Небо твоего детства — страница 4 из 10

У меня все похолодело внутри. Неужели согласится? Неужели…

Отец развязал поясной платок и вытер им лицо. Я затаил дыхание.

— Ты что — язык проглотил? Не бойся, если я что-то делаю, значит — уверен. И тебя в обиду не дам. Учти, не каждому от меня такая милость. Так что пользуйся, надо и тебе когда-нибудь в люди выходить.

— Не могу я, — отец говорил глухо, через силу. — Никогда такими делами не занимался. Не получится.

— А, брось ты! — отмахнулся директор. — Сможешь. Бабьи разговоры.

— Нет! Как перед аллахом, говорю: не могу! И не уговаривайте. Вон ягнята — двести пятьдесят штук. Присылайте ревизионную комиссию, пусть по акту примут. А дальше как знаете, так и поступайте.

— А еще мужчиной себя считаешь! — рассердился директор. — Дурака я свалял, что тебе доверился! Знал бы, другого нашел! Тряпка — вот ты кто!

— Не оскорбляйте меня, товарищ директор!

— «Не оскорбляйте…» Да разве ты человек? Человек давно бы сообразил, что к чему, а ты… Ладно. Баранов Мамадазиму передашь. Другую отару примешь. Так уж и быть, возьми себе двадцать ягнят за труды. И — крышка. Чтобы никаких разговоров! Понятно?

— Понятно. — Отец выпрямился и посмотрел директору в глаза: — Теперь меня послушайте. Ни одного ягненка никто не получит. Отару Мамадазиму не сдам. Подыщите порядочного человека, а пока что сам буду пасти.

Я почувствовал, что вот-вот задохнусь. Сердце колотилось, словно выпрыгнуть из груди хотело. От запахов трав першило в горле. Скорее бы все кончилось!

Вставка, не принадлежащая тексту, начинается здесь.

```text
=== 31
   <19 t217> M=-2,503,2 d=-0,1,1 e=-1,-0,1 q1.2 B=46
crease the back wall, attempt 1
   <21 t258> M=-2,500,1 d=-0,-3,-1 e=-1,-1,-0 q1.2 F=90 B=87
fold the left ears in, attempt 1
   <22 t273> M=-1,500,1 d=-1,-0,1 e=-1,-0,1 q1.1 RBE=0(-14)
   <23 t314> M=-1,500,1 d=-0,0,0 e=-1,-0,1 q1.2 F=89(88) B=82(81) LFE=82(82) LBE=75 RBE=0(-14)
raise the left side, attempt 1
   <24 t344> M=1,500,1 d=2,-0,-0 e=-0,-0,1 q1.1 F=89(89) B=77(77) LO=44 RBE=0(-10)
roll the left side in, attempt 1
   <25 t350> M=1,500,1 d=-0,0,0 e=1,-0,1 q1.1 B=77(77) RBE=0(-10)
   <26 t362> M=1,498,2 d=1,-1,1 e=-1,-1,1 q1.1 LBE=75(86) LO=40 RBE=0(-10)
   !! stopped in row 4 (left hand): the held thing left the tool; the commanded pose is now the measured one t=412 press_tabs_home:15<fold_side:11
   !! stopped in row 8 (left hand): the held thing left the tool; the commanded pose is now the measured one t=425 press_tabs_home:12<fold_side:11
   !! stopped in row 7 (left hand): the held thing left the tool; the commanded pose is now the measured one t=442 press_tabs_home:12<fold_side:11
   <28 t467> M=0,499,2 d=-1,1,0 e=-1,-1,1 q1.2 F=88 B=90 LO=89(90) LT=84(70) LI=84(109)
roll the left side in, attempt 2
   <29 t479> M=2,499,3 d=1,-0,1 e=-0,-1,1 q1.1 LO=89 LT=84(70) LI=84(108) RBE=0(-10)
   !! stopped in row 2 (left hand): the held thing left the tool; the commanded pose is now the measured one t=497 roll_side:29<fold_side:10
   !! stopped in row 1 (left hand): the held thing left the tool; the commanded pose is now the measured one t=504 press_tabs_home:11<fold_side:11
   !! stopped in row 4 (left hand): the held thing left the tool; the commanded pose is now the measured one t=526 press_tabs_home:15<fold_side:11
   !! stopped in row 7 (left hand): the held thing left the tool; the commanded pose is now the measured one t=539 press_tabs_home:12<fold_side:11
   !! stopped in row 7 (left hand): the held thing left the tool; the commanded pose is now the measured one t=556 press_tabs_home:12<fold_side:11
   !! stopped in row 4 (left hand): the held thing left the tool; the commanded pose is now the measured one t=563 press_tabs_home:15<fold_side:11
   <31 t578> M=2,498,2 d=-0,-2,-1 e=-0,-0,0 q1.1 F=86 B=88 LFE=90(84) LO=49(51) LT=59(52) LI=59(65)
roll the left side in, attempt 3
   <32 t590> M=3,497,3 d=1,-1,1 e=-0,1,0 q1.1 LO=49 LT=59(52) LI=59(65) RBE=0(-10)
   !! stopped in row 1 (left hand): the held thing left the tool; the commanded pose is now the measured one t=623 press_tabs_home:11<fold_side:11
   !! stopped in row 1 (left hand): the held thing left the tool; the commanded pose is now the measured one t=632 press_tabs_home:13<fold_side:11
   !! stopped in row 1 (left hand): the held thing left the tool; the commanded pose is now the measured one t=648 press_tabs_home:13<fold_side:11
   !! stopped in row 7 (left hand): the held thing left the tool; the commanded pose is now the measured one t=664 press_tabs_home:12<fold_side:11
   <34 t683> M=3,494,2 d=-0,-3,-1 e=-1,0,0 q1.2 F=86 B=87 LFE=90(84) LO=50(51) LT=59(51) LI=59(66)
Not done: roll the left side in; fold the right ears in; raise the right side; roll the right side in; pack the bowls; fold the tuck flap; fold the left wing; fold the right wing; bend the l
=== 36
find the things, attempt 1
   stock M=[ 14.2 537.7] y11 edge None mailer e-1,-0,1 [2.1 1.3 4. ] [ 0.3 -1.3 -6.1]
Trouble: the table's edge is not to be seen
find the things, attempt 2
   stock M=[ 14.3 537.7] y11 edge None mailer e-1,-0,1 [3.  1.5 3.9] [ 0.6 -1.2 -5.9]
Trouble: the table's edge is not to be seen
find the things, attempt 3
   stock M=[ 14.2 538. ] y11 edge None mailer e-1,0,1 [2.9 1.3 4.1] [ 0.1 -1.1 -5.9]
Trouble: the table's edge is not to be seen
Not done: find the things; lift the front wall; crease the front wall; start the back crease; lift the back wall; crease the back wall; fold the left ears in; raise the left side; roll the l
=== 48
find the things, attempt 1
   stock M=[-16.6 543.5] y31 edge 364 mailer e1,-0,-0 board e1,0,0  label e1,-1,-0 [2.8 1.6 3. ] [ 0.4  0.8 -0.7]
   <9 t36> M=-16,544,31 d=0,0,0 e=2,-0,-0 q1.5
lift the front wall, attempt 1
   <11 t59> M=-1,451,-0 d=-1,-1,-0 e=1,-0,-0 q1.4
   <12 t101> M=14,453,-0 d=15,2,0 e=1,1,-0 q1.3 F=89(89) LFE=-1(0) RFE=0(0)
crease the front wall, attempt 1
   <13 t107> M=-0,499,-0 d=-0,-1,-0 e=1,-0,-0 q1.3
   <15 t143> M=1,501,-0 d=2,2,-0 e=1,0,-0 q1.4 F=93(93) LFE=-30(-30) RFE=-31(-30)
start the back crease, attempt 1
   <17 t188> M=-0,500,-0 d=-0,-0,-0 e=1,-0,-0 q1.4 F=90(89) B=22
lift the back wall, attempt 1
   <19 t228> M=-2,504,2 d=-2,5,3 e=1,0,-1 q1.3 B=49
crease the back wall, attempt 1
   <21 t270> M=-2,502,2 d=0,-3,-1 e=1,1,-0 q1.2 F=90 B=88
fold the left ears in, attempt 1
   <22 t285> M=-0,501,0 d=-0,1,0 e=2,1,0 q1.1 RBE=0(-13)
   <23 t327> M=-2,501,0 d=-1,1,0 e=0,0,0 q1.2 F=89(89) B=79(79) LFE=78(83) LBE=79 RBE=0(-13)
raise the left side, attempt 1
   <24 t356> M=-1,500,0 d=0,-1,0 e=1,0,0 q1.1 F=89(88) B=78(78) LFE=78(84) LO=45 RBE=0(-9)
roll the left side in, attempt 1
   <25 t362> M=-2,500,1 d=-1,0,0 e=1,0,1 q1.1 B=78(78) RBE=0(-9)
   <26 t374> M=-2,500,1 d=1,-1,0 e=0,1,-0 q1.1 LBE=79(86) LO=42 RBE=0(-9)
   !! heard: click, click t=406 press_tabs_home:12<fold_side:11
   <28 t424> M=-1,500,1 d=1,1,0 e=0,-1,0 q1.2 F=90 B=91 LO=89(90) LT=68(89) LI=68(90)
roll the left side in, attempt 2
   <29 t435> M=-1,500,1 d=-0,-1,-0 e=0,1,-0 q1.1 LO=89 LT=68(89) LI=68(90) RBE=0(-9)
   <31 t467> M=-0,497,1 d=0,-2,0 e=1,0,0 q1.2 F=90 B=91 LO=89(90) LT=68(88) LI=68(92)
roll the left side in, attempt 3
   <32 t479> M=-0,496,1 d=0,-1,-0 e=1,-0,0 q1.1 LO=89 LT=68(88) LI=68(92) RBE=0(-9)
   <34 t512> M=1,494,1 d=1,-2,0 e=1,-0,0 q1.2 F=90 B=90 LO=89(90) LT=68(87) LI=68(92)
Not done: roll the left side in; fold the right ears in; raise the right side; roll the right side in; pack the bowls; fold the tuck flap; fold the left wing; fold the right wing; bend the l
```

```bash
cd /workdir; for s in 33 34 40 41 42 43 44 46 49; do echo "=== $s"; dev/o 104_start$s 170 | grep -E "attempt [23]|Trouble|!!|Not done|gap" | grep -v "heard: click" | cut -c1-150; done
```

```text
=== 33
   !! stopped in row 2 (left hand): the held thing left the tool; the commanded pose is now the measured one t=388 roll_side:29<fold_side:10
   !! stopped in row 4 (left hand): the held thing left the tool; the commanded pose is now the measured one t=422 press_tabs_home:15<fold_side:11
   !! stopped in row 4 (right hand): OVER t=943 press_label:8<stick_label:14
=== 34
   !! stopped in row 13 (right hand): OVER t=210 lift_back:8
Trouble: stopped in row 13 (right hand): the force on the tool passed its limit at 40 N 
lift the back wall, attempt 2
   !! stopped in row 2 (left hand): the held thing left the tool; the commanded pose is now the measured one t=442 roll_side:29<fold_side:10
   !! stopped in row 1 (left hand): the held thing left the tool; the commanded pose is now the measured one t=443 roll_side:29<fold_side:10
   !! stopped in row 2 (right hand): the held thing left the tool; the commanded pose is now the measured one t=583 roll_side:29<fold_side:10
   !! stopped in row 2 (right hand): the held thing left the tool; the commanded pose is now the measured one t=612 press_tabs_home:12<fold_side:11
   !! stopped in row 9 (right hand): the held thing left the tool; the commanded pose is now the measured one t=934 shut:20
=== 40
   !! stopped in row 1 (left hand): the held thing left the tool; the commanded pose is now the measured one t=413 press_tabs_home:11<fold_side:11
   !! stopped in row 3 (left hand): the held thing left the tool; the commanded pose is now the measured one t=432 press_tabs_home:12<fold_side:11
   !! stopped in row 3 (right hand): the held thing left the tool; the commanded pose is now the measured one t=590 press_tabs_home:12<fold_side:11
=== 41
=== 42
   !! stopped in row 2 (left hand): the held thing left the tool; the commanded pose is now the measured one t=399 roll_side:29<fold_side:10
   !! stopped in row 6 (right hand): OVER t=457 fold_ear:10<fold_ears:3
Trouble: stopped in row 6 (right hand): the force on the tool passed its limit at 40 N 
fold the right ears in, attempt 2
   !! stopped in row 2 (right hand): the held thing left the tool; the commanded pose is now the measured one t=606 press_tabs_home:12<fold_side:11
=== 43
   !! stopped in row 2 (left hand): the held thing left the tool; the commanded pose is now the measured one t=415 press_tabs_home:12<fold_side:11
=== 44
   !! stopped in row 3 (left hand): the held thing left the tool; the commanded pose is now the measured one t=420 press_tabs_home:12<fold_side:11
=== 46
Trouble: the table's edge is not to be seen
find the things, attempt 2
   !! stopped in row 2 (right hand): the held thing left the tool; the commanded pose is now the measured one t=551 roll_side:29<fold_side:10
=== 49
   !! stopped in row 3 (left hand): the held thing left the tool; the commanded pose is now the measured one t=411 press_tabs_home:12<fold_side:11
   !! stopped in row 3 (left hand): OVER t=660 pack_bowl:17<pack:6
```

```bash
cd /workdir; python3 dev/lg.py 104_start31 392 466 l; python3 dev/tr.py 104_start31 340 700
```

— Ого! — Директор от удивления даже попятился. — Вот ты какой, оказывается? На директора голос повышаешь? Жевал-жевал, а теперь выплевываешь? Ну нет, братец! Я тебя живо образумлю! Завтра же упеку, куда следует! Думаешь, не знаю, что ты триста приблудных овец в совхозном стаде пасешь?!

— Не пугай! Боялись тебя! Думаешь, сам жулик, значит, все жулики? Ошибаешься! Двести ягнят одним махом проглотить задумал? Реза Пехлеви нашелся! Разжирел на краденых харчах, а туда же — пугает.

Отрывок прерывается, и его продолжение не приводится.